How do I pass an equal sign when calling a batch script in Powershell?

We have a batch file that invokes our MSBuild-based build process. Syntax:
build App Target [ Additional MSBuild Arguments ]
Internally, it does this:
msbuild.exe %1.msbuild /t:%2 %3 %4 %5 %6 %7 %8 %9
Which results in calls to MSBuild that look like this:
msbuild.exe App.msbuild /t:Target
When any argument contains the equal sign, =, Powershell completely removes it. My batch script never sees it. This does not happen with the standard cmd.exe command prompt.
For example, if I call
build App Target "/p:Property=Value"
this is what gets passed to MSBuild:
msbuild.exe App.msmbuild /t:Target /p:Property Value
I expected this:
msbuild.exe App.msbuild /t:Target "/p:Property=Value"
I've tried the Powershell escape character, the standard Command Prompt escape character, and even stuff I made up:
build App Target "/p:Property=Value"
build App Target '/p:Property=Value'
build App Target /p:Property^=Value
build App Target /p:Property`=Value
build App Target /p:Property==Value
None of it works. What do I do to get the equal sign to not be stripped out or removed?
I've seen this before and have found a way to trick it out. I wish I could explain what's going on in particular with the '=' but I cannot. In your situation I'm fairly certain the following will work if you want to pass properties to msbuild:
build App Target '"/p:Property=Value"'
When echoed, this produces the following:
msbuild.exe App.msbuild /t:Target "/p:Property=Value"
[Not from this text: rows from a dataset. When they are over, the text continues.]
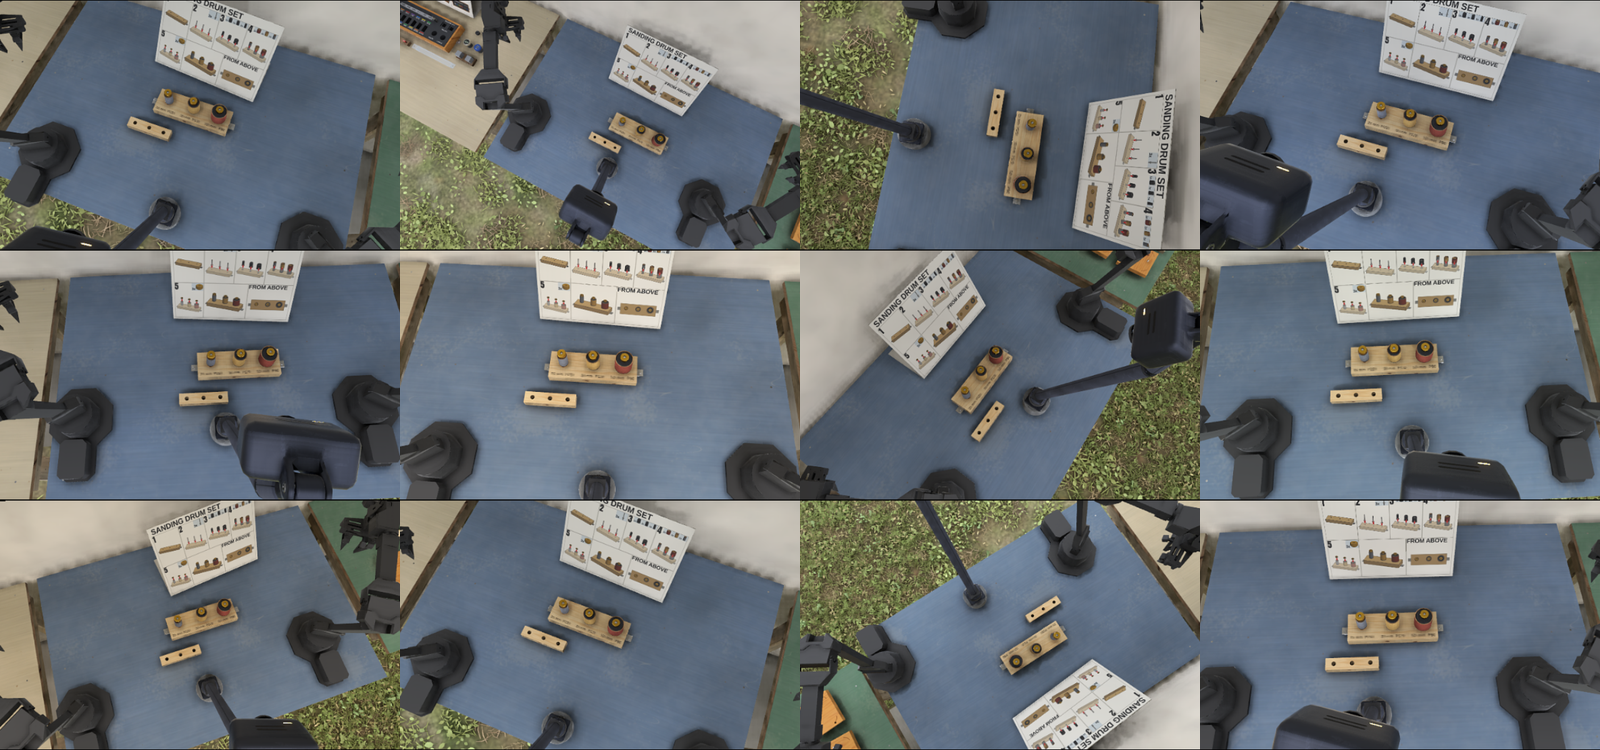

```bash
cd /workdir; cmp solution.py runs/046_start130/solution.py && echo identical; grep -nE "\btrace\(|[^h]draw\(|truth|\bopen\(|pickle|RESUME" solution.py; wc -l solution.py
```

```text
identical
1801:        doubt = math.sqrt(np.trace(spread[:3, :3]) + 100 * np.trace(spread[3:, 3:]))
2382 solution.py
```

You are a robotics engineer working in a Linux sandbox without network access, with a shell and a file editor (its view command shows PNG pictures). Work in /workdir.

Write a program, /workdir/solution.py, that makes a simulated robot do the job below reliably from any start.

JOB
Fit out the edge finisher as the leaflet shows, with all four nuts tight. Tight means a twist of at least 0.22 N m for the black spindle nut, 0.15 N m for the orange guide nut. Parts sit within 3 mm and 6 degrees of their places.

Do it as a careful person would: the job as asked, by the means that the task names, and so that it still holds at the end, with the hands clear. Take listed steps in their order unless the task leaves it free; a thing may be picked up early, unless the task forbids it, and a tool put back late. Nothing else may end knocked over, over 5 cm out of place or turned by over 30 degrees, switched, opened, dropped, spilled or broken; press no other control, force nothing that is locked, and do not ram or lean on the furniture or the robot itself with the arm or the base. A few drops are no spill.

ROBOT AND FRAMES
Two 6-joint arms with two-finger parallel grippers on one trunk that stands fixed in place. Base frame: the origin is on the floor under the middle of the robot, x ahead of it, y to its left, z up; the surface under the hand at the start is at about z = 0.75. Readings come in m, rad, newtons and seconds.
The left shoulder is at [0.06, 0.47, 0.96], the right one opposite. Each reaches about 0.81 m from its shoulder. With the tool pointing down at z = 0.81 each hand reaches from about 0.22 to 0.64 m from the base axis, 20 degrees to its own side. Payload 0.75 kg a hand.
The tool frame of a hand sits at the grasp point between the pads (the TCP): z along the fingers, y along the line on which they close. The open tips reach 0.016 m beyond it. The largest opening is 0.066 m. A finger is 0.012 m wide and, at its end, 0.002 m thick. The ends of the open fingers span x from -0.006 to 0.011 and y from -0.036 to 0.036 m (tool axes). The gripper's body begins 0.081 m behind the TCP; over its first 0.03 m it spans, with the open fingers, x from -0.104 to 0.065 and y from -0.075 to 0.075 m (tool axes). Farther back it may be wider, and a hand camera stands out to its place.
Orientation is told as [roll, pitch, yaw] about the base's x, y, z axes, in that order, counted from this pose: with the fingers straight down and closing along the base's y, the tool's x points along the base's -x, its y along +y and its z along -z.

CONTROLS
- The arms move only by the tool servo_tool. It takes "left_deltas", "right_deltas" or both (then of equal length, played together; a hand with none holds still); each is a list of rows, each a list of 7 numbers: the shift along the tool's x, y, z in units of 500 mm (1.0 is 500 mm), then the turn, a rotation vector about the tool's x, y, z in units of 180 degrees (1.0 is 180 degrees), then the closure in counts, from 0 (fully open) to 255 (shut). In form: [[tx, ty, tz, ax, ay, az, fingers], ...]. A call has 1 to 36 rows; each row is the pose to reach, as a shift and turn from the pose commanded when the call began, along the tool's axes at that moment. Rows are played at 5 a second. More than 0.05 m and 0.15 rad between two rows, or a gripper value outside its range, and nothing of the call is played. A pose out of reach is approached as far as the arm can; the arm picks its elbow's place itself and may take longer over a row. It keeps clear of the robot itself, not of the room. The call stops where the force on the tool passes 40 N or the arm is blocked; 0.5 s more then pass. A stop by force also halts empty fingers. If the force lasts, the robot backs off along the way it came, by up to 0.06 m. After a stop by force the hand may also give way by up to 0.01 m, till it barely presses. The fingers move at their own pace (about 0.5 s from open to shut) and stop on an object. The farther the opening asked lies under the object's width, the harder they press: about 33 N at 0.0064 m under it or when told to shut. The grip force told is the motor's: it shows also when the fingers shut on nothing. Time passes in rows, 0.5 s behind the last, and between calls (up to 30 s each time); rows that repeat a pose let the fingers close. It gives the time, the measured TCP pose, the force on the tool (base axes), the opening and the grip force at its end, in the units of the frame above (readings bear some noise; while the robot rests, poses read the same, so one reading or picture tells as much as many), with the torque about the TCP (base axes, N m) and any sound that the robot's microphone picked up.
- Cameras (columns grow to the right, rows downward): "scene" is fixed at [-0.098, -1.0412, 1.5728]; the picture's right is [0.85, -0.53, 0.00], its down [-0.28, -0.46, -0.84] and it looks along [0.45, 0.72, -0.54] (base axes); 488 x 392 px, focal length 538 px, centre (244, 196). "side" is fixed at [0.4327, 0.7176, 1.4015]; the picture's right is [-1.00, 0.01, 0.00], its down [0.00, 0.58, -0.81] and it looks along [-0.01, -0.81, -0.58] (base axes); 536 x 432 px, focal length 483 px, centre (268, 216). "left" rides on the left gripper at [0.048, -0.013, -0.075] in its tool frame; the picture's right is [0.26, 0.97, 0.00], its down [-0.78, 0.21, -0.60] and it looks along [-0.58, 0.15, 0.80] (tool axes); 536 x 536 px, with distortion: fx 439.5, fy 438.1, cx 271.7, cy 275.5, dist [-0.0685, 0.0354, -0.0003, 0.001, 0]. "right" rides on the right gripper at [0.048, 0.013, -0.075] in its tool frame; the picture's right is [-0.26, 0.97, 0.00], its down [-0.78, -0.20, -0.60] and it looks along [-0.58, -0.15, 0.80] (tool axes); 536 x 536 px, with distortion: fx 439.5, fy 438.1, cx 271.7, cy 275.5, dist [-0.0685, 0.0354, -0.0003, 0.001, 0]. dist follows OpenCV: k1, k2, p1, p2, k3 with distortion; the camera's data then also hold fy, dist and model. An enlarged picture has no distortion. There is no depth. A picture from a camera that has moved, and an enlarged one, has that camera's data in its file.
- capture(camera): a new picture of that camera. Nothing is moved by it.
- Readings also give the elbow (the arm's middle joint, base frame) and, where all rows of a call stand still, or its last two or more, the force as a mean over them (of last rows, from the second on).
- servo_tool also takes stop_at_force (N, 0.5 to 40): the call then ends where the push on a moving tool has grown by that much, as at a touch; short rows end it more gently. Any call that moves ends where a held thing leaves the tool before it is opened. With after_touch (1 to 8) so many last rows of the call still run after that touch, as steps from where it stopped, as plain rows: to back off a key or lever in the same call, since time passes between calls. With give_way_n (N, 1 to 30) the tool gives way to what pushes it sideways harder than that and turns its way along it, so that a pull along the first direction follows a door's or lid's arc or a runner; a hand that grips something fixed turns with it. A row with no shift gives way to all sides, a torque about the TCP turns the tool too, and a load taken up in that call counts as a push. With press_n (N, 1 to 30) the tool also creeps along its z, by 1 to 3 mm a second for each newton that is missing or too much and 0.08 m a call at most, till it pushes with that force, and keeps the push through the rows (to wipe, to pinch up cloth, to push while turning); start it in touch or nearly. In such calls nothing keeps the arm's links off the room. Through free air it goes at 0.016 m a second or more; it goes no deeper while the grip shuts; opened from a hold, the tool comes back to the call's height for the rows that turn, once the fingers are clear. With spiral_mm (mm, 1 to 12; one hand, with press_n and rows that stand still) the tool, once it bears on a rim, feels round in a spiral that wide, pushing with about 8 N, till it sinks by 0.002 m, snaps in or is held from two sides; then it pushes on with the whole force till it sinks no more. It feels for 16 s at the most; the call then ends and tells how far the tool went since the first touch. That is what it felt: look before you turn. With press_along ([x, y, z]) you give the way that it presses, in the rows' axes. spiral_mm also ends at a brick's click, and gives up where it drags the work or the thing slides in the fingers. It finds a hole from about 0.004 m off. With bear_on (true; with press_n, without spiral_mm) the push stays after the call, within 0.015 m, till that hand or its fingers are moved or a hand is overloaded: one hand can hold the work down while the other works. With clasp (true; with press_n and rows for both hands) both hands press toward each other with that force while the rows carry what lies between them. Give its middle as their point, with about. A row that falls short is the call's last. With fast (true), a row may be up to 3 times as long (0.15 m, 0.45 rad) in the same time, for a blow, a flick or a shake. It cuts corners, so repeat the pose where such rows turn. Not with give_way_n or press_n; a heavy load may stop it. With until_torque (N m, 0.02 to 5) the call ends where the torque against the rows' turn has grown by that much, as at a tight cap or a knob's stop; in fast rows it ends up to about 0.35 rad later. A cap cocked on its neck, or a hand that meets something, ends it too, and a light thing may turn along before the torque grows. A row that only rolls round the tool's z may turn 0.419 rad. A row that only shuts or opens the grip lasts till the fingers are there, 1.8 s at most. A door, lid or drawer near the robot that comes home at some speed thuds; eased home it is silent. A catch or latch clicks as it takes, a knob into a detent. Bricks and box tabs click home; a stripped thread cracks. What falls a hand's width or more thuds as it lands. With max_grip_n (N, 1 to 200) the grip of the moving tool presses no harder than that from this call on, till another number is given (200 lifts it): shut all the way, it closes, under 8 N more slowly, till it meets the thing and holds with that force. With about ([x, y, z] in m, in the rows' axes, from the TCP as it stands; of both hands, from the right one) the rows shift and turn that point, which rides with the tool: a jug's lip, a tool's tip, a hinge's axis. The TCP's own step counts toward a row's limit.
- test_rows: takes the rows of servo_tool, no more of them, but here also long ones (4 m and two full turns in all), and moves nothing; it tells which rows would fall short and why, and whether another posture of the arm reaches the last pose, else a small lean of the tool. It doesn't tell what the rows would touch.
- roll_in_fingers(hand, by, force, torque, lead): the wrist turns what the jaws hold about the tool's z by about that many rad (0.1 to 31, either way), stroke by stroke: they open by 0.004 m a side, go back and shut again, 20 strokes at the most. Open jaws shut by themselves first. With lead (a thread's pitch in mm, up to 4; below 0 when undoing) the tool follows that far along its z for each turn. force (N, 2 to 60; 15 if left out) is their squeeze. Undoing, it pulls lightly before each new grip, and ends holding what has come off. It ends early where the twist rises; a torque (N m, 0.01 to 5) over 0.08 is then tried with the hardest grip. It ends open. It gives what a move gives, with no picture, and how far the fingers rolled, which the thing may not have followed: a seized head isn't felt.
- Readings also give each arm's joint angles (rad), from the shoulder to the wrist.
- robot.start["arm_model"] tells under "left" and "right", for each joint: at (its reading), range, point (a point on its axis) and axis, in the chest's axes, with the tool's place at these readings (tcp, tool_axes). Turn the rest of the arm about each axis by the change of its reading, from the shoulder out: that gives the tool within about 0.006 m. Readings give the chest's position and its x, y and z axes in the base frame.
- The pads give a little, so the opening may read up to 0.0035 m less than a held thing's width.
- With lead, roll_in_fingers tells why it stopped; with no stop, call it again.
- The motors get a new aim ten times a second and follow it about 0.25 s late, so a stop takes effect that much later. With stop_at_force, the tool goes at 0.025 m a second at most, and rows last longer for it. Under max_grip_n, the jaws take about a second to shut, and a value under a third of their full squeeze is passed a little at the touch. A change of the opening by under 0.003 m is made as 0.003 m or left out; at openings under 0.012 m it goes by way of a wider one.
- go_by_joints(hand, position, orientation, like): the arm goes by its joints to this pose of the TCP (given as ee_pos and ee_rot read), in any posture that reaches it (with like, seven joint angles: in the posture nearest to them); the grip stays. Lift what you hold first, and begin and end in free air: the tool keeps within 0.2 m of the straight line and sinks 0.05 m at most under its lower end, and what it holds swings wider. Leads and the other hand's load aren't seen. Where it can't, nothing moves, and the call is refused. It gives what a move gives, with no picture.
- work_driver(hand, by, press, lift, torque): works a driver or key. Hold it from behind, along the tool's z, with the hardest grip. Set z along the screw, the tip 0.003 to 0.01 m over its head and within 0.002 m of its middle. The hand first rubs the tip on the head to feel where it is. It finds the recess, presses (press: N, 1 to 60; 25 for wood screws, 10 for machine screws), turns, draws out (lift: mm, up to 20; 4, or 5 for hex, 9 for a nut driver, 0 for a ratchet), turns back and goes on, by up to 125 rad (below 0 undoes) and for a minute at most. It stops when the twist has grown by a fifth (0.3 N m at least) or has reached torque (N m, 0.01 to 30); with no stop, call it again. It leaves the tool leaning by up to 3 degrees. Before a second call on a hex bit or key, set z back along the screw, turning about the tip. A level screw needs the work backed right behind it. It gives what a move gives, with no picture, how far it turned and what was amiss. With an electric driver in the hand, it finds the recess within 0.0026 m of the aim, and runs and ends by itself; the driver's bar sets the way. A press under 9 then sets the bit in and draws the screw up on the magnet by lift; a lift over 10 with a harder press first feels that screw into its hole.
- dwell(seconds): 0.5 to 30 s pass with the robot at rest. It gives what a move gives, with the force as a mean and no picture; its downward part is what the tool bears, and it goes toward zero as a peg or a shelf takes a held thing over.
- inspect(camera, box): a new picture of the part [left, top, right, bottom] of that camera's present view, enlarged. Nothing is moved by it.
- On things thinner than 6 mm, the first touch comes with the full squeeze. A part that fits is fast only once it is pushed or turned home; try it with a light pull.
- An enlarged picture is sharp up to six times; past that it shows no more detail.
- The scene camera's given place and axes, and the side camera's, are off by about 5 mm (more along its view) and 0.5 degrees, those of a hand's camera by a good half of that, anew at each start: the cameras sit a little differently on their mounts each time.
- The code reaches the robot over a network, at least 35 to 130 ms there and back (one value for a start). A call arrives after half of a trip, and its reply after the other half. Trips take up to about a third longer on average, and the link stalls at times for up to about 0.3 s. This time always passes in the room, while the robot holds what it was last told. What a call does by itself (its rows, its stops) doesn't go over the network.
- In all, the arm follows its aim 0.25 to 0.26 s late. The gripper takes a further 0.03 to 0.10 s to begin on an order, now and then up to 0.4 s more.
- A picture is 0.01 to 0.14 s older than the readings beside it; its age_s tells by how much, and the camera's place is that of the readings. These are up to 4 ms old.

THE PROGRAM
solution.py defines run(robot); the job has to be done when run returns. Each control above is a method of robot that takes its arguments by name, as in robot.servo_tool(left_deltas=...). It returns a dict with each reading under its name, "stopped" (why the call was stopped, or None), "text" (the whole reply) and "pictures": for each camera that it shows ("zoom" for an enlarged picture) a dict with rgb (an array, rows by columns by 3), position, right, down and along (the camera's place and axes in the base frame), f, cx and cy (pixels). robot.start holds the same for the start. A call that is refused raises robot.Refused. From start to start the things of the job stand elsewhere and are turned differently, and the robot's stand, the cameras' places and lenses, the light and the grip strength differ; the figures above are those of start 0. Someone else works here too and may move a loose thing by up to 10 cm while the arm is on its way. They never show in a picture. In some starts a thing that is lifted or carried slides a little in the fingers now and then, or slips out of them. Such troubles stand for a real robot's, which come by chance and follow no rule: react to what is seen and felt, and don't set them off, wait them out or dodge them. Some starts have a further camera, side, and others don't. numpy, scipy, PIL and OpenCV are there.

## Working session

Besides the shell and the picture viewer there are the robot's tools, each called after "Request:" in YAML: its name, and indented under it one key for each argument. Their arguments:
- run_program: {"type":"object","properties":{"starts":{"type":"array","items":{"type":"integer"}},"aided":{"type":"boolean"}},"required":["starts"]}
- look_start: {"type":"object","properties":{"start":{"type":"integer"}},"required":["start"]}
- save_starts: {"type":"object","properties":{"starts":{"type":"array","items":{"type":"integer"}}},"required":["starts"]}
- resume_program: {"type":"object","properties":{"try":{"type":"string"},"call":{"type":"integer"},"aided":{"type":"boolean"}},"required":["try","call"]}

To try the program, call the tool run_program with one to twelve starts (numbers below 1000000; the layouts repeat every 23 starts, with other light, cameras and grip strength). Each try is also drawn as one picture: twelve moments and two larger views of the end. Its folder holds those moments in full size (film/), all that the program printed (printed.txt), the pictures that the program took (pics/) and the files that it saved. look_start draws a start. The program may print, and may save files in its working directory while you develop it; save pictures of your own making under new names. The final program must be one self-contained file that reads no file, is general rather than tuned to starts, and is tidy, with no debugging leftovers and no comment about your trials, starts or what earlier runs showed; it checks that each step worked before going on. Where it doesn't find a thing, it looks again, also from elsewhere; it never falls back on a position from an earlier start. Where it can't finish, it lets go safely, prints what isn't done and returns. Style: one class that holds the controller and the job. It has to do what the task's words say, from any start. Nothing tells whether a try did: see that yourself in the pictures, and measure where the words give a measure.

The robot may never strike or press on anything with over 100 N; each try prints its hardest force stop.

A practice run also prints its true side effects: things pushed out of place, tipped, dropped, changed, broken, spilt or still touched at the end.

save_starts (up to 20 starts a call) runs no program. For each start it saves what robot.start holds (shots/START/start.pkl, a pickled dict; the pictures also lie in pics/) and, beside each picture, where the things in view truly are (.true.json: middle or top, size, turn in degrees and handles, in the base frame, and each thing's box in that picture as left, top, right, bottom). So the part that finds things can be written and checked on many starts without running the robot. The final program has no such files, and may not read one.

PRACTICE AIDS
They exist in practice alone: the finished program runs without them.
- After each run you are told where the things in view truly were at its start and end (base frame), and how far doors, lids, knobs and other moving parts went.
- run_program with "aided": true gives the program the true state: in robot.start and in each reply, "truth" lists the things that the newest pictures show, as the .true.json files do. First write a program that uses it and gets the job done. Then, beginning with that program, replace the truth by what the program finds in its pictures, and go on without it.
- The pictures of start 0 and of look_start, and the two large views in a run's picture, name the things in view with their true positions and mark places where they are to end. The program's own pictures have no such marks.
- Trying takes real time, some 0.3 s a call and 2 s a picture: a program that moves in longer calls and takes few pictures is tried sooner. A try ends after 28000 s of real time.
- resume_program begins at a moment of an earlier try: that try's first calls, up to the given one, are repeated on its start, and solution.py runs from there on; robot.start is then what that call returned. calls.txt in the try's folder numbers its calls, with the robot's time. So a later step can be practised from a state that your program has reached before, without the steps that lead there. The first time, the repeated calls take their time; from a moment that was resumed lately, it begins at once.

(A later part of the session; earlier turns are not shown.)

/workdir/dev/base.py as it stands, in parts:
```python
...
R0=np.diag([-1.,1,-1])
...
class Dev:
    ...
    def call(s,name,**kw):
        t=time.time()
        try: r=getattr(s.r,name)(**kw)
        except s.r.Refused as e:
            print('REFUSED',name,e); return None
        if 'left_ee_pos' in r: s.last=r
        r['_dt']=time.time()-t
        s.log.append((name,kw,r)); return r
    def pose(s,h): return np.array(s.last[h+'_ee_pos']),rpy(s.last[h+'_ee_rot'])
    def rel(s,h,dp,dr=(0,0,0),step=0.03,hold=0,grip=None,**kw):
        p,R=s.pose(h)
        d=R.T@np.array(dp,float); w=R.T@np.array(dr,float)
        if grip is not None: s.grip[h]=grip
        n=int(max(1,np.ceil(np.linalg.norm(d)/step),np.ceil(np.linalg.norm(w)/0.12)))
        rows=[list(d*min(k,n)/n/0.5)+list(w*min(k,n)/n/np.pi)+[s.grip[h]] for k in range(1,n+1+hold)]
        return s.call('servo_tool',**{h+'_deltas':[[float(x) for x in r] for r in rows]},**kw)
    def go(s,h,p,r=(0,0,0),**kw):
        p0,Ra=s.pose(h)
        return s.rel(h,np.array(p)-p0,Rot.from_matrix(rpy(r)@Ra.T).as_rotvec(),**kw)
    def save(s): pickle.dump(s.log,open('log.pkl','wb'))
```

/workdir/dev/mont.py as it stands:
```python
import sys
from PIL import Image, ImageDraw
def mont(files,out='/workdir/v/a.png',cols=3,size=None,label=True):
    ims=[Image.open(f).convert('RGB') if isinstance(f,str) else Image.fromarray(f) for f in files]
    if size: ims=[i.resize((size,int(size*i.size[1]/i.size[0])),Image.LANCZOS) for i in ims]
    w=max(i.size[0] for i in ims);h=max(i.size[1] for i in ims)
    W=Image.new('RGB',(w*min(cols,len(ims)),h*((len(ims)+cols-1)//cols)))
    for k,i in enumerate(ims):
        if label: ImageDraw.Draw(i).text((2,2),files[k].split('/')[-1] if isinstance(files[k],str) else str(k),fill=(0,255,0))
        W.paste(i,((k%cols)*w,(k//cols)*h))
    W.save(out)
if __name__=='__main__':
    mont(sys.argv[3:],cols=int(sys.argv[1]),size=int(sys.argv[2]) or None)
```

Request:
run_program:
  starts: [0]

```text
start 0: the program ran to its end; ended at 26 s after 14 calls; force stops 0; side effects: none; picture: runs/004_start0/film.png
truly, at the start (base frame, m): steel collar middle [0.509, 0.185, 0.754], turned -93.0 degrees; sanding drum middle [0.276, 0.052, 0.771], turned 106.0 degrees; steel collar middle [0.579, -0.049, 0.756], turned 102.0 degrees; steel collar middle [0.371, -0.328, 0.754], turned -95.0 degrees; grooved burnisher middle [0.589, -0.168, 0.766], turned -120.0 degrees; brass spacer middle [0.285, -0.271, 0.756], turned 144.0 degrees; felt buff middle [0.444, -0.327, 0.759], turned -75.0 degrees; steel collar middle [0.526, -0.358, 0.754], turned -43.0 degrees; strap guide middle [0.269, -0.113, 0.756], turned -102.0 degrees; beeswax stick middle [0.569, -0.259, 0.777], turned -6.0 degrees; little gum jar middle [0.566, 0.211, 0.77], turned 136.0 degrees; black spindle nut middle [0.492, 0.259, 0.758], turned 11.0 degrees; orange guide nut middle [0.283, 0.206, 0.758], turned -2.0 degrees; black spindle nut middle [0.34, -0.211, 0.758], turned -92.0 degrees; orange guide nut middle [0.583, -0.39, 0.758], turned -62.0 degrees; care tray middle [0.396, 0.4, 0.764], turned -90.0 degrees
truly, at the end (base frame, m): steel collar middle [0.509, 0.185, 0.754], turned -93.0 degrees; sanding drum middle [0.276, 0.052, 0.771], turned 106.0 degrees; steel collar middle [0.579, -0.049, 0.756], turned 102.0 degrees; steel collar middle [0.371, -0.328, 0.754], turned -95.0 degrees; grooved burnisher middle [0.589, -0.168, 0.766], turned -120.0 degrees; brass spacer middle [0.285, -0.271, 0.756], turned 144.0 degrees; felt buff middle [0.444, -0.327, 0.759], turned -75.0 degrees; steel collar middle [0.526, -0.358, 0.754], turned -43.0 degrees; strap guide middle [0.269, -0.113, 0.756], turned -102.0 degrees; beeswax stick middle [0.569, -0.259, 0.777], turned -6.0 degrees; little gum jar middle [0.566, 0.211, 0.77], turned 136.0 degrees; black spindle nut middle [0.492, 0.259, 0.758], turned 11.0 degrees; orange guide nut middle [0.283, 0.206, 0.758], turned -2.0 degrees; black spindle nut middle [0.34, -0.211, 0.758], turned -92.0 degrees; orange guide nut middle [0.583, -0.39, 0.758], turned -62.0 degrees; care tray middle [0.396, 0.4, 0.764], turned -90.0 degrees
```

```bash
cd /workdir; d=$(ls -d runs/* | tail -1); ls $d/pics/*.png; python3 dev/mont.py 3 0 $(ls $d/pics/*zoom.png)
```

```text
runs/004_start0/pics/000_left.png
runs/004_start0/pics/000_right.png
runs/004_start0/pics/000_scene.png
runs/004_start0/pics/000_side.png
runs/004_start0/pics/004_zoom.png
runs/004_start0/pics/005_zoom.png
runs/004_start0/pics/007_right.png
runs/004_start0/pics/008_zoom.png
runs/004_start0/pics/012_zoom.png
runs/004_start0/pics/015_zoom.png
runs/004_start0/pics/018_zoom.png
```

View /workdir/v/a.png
With PowerShell 3 you can use --% to stop the normal parsing powershell does.
build --% App Target "/p:Property=Value"
I don't know if there's an easier answer (I think not) but you can solve the problem by using .Net's process class to invoke cmd.exe. Here's an example:
# use .NET Process class to run a batch file, passing it an argument that contains an equals sign.
# This test script assumes the existence of a batch file "c:\temp\test.bat"
# that has this content:
# echo %1
# pause
$cmdLine = $cmdLine = '/c c:\temp\test.bat "x=1"'
$procStartInfo = new-object System.Diagnostics.ProcessStartInfo("cmd", $cmdLine )
$proc = new-object System.Diagnostics.Process
$proc.StartInfo = $procStartInfo
$proc.Start();
Have you tried single quotes to force a literal interpretation?
Or:
cmd /c 'msbuild.exe App.msbuild /t:Target "/p:Property=Value"'
It seems that only single-quote around double-quote might be the best for multiple scenario around windows environment.
Following link from MS shows its support(or limitation) of equal sign
http://support.microsoft.com/kb/35938
It is specific to Batch Files but it likely affect lots of other MS shell products.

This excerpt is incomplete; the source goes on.